I celebrated my birthday yesterday.
And every year, I try to recalibrate in June.
Take honest stock of where I am coming from, where I am and where I am going.
Accountability, responsibility and looking into the future are some of the things I have been seriously thinking about lately.
How can we be more accountable, especially in our personal livesโwith the resources we have, the people under our care, and our families?
How can we be more responsible?
Plus, how can we prepare for the future?
Time is moving extremely fast.
Sometimes, I wish it were possible to use every second we've and not waste one pinch of it.
Sighs! More on this, though, later.
Today, I will be briefly writing about:
The attention African pharmacy startups are attracting.
Becoming Comfortable With Being Consistent.
Exciting updates on a new product we're building.
And a few thoughts and talks about how AI continues to invade our daily lives and how we can adjust.
The Rise Of Africa's Pharmacy Startups
Pharmacists are increasingly taking on more impactful frontline roles in healthcare delivery in Africa.
They are going beyond just dispensing drugs to become a vital link in the continent's healthcare ecosystem.
In Africa, community pharmacies are everywhere.
Most of them have gradually and quietly evolved into mini-clinics that surprisingly cater to the community's basic medical needs.
People go to the pharmacies to get treatment for malaria and body aches, and they also act as a vital channel for sexual and reproductive health.
In communities, we see pharmacies that have small rooms for consultations, sometimes with pharmacists, technicians, or community nurses, and attached is a small lab equipped to handle basic laboratory inquiries, such as pregnancy tests, malaria tests, and blood sugar tests.
Africa may benefit from expanding the roles of pharmacists and their capabilities, considering the shortage of physicians and nurses in Africa due to brain drain. We are already seeing this becoming a possibility, with pharmacy-centred technologies attracting attention from investors.
Recently, i3 (Investing Innovation Africa), an accelerator largely backed by the Bill & Melinda Gates Foundation, invested approximately $225,000 exclusively in pharmacy-focused health tech startups for its 2025 cohort.
This strategic move is a strong indicator of the direction health tech ecosystem investment in Africa might be heading in the future.
Investors are now seeking solutions that have a genuine impact and deliver value and profit.

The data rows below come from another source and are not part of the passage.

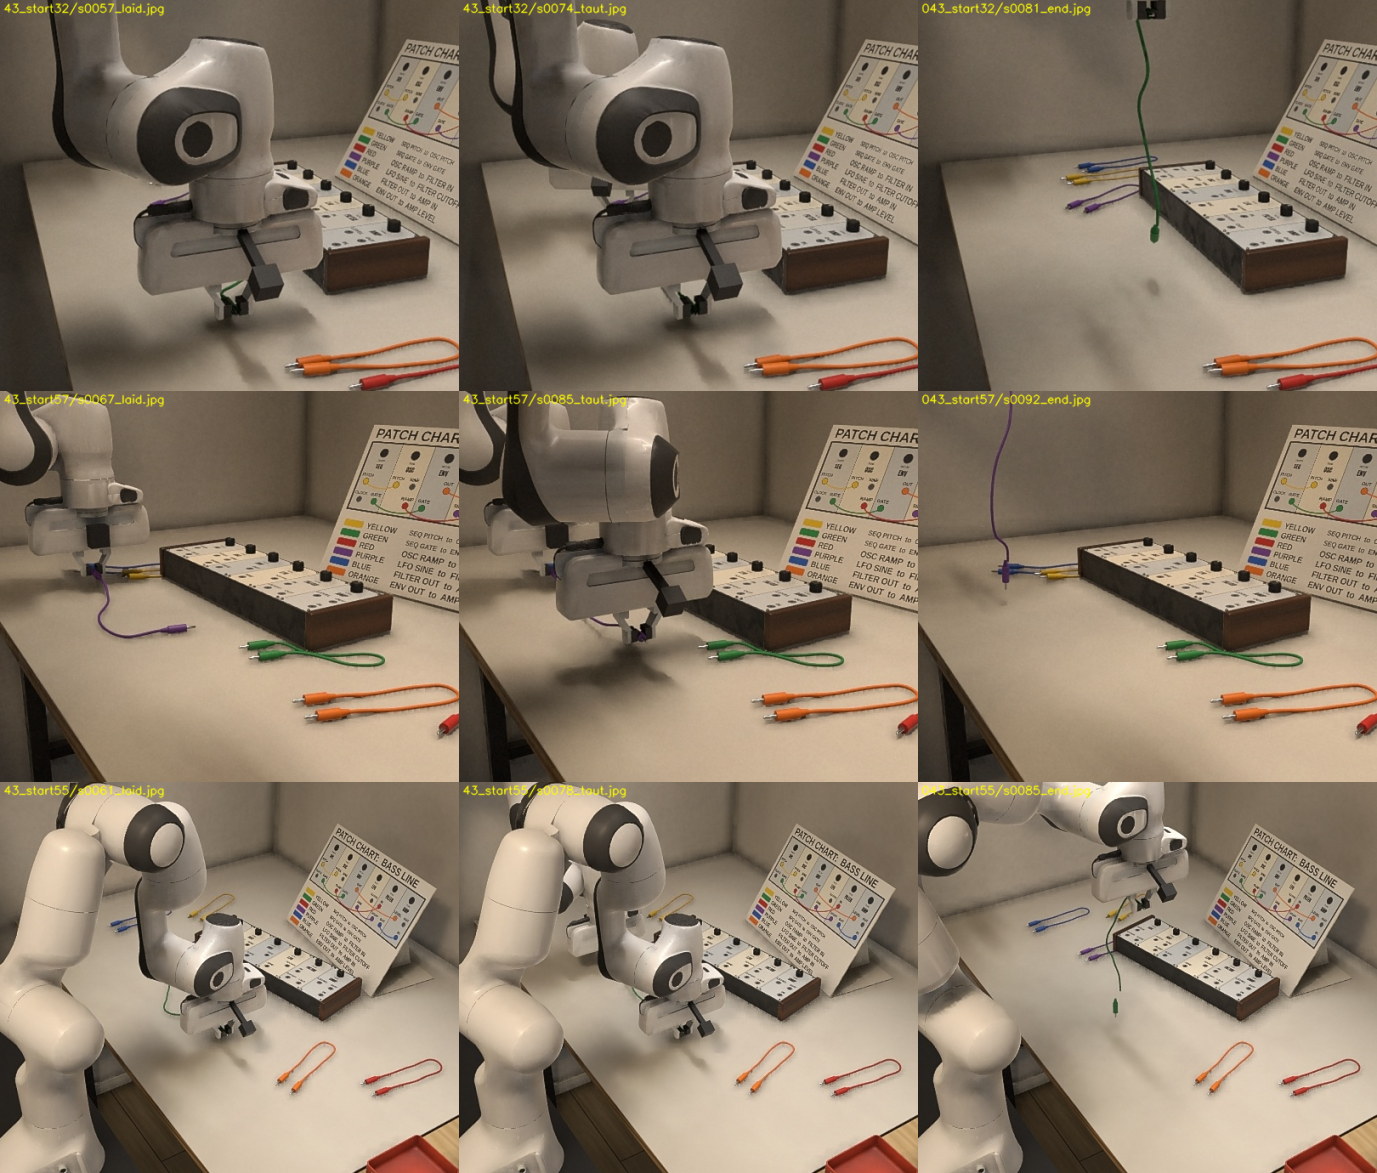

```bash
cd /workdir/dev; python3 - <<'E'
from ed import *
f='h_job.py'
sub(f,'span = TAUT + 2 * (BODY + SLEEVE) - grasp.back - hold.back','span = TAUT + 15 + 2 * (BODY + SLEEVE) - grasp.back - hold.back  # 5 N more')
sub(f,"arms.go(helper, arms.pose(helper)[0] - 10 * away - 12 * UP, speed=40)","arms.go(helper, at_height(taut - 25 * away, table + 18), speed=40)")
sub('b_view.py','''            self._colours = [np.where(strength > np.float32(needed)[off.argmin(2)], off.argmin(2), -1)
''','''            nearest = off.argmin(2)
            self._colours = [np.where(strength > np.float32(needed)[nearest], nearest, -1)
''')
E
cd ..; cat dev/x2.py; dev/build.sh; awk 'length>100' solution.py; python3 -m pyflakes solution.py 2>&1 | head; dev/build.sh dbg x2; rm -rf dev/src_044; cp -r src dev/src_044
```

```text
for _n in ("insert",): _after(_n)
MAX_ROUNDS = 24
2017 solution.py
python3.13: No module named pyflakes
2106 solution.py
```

The days of free money are over.
It's a great time to build a pharmacy startup in Africa, especially if your solution actively addresses a real-world problem.
Our government also needs to invest more in community pharmacies. To make the care people receive in these communities safe, there needs to be strict regulations that guide the operations of community pharmacies.
Let it be that care is rendered by professional pharmacists, technicians or whoever is available to attend to people seeking basic medical help.
In Other Words, Sadly, Nigeria's Medsaf Has Shut Down!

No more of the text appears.